This one took me some time to digest, I admit. Snivelling rage gone and replaced by what? Lzzy Hale growing old, going pop and blues rock on me? For sure this is NOT what we expected from Halestorm for their newest, lengthily announced 2015 magic potion Into the Wild Life.
It looks like Halestorm tries to jump on to the mainstream train. Which would of course be much more alluring money-wise than anything else that the band could generate screaming about outside, off the beaten track. But then, they do this mainstream thing Halestorm style, which is reassuring. Meaning with a lot of energy and thumping about.
The change in style to the last album The Strange Case of… from their 2009 self-named record Halestorm was something I still could fathom easily. A softer side from Lzzy together with her usual rage. Cool. But on Into The Wild Life it kind of goes full-blown bluesy R’n’B, metal style on you. A more blues rock ’70s style of music, much less direct. Kind of reminds me of Alex Hepburn in a sense or the swagger of bands that were dominating the Hard Rock and Heavy Metal stages way back in time. But much more aggressive Lzzy in there of course than these guys would ever have mustered, true to her style. And what calmed me down was the parental advisory on the album cover. Not all lost, I thought – big laughter.
And then talking about ’70s: What the hell are these awful keyboard interludes doing in some of these tracks? Good grief! The one in What Sober Couldn’t Say just makes me grind my teeth. Some of that new style stuff has gone totally haywire and I don’t get it.
You have to wait a very long time to see some real old Lzzy appearing again – until Mayhem to be precise, with a friggin’ solo to top. The next one in this department is Apocalyptic (this one has a short, but stellar solo in it too). And the screamer I like it Heavy – the last, but for sure not the least. This last one put a smile on my face. Rough lyrics, scratchy hard rock and all – love it. Even the (somewhat debatable) gospel style end piece is well executed. Good one!
But the beginning is totally new in terms of trademark style! Mixing Hard Rock with more poppy, bluesy stuff. Again with the evil ’70s keyboard grinding in the background.
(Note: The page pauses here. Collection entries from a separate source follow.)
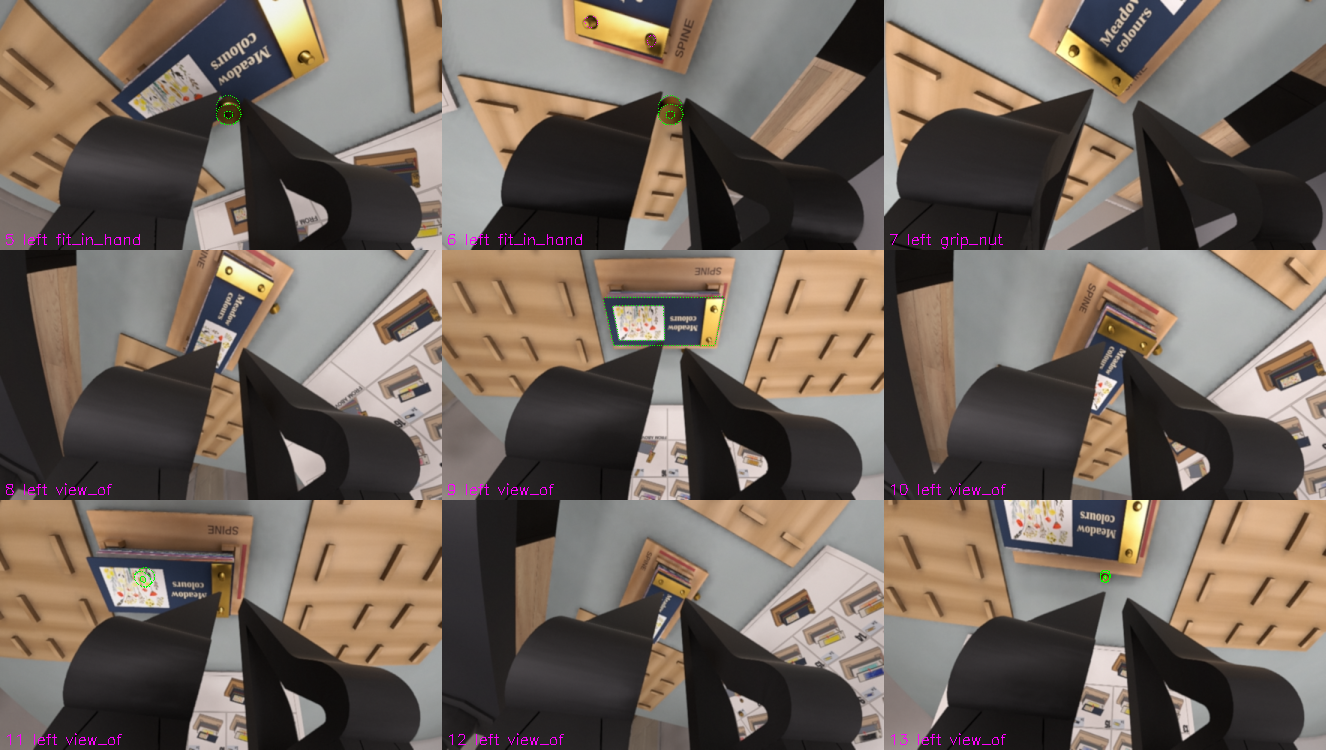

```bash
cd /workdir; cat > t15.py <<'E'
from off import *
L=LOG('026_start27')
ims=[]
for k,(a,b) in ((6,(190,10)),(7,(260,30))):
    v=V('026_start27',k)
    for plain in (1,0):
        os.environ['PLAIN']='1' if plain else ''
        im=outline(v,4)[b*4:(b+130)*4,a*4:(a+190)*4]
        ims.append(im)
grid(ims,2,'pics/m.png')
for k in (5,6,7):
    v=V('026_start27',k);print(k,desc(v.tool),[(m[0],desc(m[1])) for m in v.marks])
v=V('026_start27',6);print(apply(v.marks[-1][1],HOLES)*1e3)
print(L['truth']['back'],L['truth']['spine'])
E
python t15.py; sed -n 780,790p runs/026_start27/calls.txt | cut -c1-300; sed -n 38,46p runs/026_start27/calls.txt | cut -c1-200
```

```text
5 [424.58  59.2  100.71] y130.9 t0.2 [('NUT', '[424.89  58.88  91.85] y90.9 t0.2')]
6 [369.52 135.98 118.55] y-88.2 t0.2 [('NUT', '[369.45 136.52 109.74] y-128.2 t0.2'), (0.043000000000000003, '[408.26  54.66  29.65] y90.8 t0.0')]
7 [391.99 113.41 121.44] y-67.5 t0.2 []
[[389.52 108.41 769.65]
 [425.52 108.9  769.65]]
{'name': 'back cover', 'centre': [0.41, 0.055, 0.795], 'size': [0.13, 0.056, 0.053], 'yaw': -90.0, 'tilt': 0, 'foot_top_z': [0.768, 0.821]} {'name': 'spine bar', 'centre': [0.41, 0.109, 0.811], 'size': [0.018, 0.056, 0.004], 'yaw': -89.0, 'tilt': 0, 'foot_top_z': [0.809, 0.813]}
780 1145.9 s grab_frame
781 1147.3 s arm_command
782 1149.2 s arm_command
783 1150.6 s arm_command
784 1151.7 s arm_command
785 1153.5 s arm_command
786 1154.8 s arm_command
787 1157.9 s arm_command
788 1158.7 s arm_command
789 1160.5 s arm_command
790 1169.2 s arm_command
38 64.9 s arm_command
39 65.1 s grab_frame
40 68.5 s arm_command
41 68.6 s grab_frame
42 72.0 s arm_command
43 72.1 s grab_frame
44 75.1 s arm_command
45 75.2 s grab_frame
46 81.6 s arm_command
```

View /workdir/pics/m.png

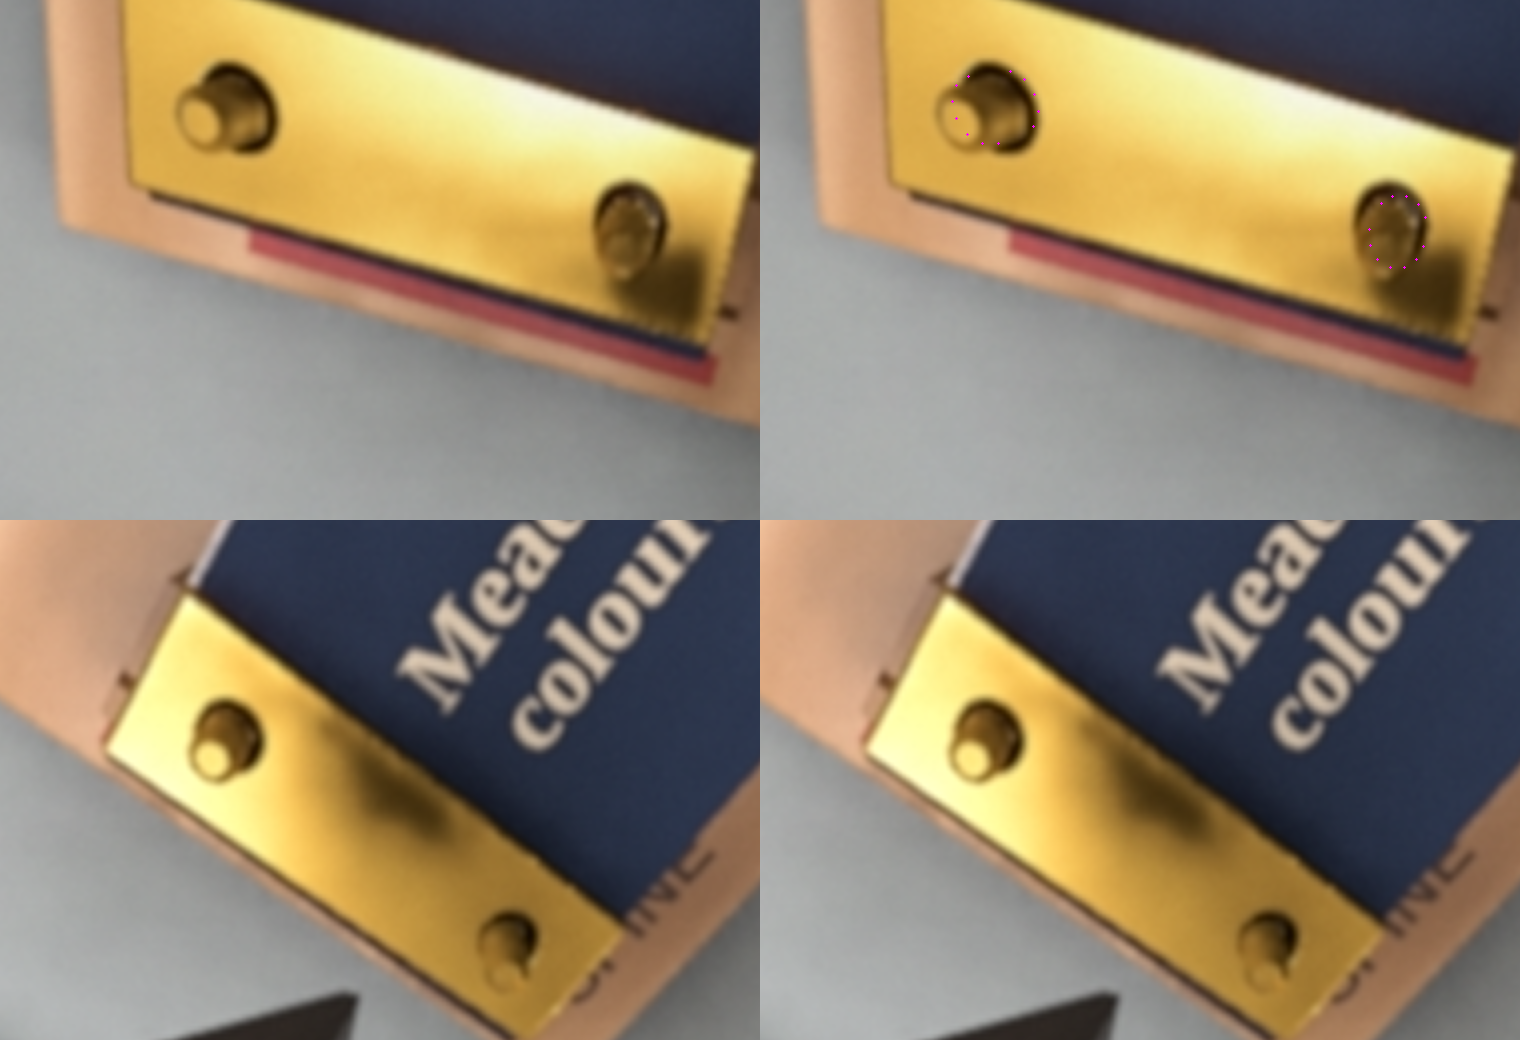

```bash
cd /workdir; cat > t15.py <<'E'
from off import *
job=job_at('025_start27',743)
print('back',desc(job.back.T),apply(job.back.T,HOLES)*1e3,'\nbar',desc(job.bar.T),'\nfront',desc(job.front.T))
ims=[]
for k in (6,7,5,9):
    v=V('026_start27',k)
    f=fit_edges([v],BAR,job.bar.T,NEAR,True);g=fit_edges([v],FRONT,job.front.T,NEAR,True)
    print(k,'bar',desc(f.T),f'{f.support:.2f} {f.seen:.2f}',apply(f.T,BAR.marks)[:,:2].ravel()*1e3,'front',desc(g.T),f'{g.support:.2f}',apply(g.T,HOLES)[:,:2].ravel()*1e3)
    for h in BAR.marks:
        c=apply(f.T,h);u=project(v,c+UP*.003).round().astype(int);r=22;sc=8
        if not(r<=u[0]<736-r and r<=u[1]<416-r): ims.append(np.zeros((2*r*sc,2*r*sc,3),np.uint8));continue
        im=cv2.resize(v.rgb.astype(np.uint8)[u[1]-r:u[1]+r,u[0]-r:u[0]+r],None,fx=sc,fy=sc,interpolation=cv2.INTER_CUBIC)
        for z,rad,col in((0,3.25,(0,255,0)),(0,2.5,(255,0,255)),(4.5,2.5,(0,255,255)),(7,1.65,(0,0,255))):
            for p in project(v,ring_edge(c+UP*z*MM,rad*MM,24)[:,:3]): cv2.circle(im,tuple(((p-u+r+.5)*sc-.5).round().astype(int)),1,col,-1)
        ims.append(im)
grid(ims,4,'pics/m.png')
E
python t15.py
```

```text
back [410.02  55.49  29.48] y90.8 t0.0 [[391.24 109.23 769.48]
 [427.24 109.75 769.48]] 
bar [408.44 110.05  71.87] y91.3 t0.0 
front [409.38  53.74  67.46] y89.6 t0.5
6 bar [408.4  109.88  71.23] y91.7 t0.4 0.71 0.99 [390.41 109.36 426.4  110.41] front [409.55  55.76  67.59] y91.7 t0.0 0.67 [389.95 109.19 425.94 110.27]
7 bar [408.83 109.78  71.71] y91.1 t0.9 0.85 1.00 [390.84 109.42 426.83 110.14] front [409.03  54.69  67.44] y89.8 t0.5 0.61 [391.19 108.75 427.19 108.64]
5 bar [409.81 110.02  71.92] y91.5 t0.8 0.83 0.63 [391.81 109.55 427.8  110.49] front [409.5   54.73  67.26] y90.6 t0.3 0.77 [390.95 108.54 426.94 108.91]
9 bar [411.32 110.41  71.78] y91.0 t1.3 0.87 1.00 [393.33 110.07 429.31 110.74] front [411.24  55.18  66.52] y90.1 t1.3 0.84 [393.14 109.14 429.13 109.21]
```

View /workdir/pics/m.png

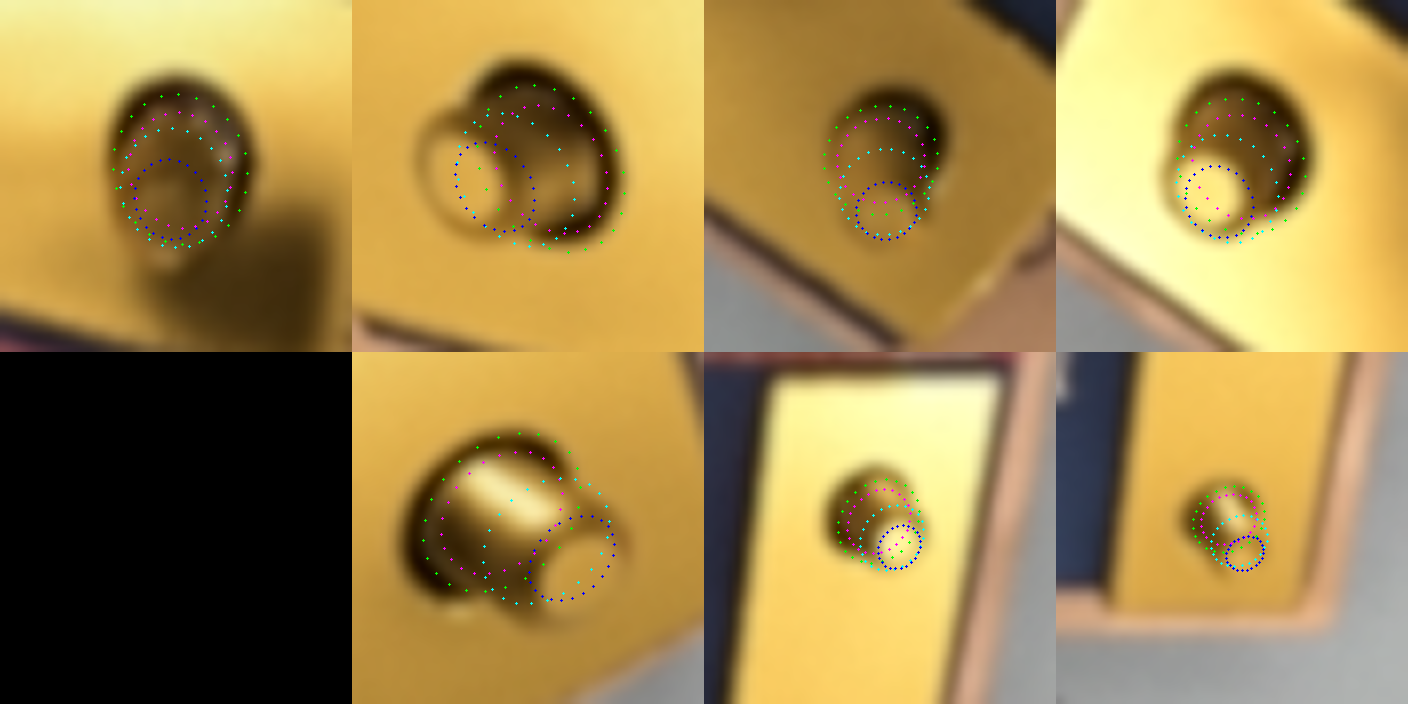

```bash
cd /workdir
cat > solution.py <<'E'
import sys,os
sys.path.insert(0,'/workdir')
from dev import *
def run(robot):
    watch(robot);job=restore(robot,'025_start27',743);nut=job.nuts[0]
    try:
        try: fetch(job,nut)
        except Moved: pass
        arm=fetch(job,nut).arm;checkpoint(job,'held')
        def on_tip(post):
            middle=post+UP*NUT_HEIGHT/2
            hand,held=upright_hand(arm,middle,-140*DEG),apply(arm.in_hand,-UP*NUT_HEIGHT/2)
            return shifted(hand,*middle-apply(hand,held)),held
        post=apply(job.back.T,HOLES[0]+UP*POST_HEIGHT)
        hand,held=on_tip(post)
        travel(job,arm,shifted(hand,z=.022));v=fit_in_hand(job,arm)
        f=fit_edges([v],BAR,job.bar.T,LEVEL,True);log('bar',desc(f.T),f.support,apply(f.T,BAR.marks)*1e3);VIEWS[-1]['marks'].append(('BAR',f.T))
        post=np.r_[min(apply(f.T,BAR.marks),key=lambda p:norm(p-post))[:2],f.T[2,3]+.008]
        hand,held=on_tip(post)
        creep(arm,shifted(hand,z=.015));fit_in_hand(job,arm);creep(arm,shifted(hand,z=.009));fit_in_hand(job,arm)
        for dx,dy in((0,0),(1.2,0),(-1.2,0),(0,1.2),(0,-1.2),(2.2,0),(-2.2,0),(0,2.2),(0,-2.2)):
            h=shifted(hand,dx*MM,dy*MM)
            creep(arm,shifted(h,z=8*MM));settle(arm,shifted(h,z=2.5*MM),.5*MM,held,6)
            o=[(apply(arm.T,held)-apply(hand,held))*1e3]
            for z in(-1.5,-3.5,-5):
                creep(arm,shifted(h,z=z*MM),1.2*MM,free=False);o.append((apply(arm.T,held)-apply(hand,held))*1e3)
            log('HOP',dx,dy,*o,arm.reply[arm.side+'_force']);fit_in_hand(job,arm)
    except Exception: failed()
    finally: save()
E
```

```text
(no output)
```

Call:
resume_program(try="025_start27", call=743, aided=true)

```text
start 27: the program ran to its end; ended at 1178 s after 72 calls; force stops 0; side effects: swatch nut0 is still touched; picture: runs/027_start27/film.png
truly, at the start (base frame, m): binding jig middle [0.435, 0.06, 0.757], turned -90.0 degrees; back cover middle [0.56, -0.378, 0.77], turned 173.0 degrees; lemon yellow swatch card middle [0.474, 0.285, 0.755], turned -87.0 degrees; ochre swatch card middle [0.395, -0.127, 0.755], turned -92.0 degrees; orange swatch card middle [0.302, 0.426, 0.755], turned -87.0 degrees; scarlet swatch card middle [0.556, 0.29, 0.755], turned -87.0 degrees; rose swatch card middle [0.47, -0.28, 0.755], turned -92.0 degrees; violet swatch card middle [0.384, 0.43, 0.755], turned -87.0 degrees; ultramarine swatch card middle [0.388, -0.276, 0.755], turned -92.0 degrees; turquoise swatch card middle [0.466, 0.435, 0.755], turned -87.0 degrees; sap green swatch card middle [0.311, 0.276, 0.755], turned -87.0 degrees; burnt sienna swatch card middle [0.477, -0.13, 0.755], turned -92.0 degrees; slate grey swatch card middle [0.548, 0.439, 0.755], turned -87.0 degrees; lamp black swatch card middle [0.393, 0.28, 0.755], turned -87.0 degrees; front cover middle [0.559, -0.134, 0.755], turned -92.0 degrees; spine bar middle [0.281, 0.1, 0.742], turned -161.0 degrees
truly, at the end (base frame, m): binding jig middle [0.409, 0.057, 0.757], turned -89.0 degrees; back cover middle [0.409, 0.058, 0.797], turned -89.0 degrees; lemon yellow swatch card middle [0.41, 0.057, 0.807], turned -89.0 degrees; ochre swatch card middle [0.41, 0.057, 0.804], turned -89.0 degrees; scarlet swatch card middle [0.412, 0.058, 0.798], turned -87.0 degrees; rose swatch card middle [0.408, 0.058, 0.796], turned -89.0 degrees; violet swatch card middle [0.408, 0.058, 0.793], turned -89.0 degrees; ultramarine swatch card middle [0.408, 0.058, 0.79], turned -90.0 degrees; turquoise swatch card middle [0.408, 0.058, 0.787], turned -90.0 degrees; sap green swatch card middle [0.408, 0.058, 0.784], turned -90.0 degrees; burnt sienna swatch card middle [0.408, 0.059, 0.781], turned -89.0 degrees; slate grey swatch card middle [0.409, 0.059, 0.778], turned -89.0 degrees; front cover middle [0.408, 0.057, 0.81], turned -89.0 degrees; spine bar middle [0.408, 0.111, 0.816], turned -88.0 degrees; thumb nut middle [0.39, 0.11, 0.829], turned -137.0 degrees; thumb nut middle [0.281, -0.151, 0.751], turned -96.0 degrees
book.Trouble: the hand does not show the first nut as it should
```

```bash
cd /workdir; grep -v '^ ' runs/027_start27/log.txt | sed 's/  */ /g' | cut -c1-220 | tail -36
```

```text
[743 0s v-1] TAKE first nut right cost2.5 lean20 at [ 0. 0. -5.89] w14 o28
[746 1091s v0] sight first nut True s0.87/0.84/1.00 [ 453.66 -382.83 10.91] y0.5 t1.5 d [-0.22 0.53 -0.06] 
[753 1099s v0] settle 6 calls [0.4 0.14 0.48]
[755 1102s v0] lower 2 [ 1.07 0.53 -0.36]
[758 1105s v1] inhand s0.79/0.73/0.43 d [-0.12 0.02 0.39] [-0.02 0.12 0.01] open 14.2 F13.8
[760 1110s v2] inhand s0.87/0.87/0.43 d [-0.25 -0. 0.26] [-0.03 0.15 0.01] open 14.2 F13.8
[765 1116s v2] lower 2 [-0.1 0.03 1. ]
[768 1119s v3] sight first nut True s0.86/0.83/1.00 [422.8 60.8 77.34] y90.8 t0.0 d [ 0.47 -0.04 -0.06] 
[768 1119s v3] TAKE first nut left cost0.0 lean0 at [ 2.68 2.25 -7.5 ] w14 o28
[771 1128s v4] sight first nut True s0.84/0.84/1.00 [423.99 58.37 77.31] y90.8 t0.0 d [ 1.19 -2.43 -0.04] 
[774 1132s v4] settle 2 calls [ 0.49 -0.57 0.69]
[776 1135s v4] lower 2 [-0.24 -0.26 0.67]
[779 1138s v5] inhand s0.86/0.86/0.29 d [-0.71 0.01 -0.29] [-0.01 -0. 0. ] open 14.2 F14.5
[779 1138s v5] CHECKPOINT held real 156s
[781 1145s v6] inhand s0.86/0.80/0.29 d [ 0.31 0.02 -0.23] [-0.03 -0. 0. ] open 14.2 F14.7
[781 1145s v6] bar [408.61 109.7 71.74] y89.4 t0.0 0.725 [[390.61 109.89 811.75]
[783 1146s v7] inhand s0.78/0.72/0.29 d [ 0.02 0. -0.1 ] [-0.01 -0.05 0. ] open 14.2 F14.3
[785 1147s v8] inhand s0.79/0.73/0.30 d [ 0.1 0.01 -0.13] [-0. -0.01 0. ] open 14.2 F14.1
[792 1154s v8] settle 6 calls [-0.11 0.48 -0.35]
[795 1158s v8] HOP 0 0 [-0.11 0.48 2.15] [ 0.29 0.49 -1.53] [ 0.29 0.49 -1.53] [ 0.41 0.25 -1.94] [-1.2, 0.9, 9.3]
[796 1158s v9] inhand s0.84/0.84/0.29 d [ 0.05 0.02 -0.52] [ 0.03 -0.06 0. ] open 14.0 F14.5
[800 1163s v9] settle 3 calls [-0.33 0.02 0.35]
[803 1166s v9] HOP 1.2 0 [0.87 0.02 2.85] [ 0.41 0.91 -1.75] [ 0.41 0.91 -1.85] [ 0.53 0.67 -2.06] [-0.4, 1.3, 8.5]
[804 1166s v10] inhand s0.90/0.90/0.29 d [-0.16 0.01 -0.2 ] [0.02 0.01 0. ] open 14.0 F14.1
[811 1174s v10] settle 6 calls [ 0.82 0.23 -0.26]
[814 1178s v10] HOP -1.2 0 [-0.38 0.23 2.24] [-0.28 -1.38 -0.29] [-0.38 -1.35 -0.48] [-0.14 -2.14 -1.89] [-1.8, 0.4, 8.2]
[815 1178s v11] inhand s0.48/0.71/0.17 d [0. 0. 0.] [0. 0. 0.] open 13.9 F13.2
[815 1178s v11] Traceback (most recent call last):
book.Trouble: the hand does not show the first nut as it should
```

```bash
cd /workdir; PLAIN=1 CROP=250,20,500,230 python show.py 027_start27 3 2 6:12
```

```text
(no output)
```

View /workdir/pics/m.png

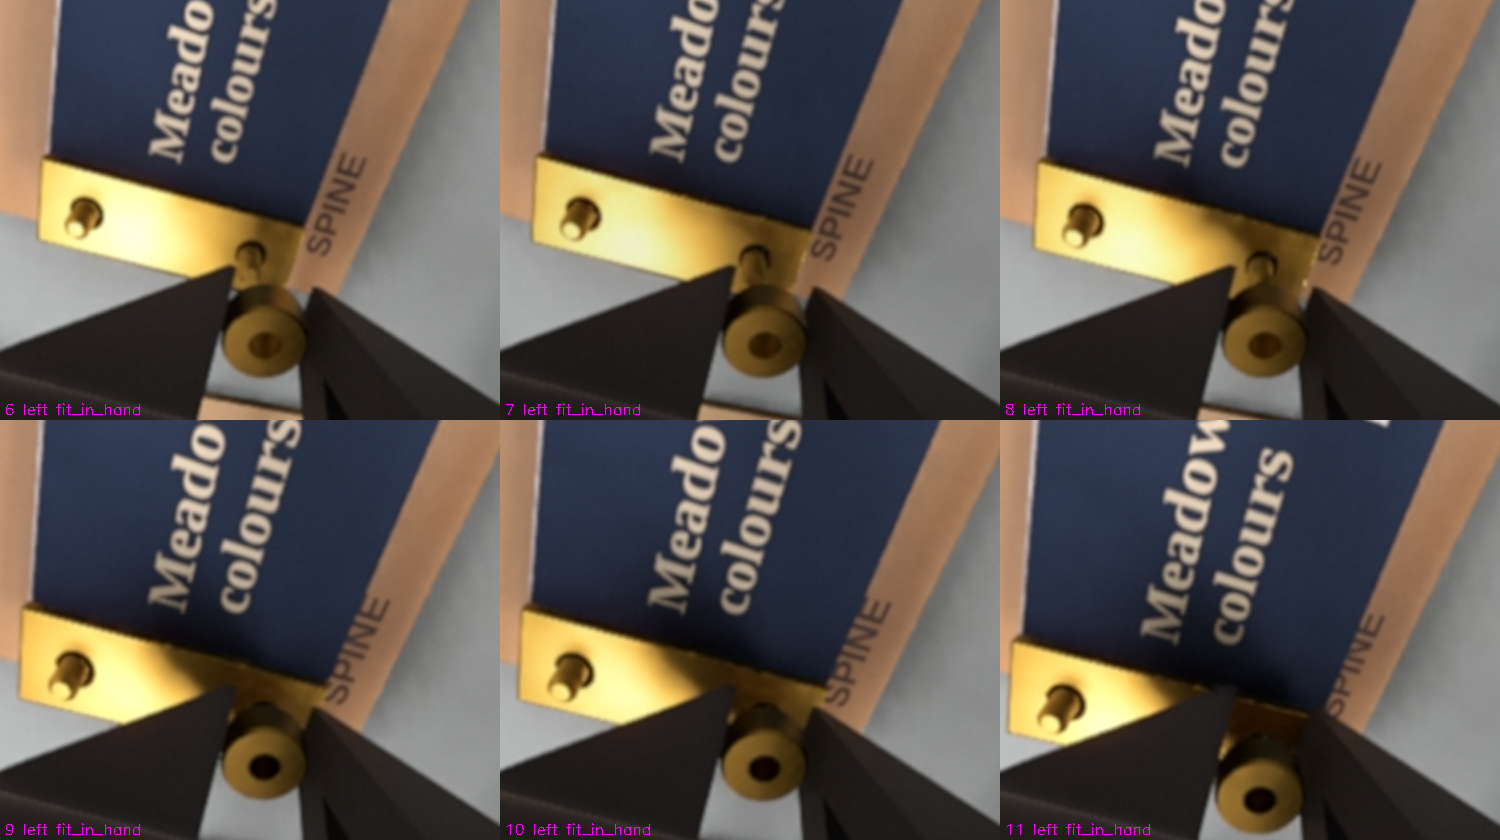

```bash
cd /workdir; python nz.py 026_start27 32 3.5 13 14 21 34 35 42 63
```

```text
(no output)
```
Scream has good rhythm in there and is rocky to the point of getting interesting. I am the Fire and Amen are of the same vein, albeit we do see some of the old Lzzy peeking quickly around the corner. The song taking on steam towards the end, big time. Dear Daughter is the only track that is kind of softer reminiscent to the last album. It speaks about an imaginary daughter, spoken by a – what? – motherly presence.
Well, this is still Halestorm, but a much more mainstream by designe. Evil tongues could call it a whitewashed piece of music. Riff heavy, but very pop and blues rock of the R’n’B pork rib kind at times.
Into The Wild Life is also the most interesting one in terms of flavors and tastes of different kinds. Friends of the old style are gonna hate this one with a capital H. And I am not sure that the band is quite certain where this all goes. But by and large it is a well-rounded album – even if I would call it more of an experimental record than anything else. Scratchy, noisy and with some of the old stuff still included.
One of the main setbacks of Into the Wild Life is indeed that it is banking on old, very old values. We all kind of heard those variations before, whilst the band tried to give their tune the sound and feel of something typical Halestorm. Admittedly, other bands do this too, but they steal better and adapt it to their styles more convincingly. Still a good album, though, which I am gonna continue to listen to. Ways to go on this new road you are traveling now, guys. But tons of potential still available!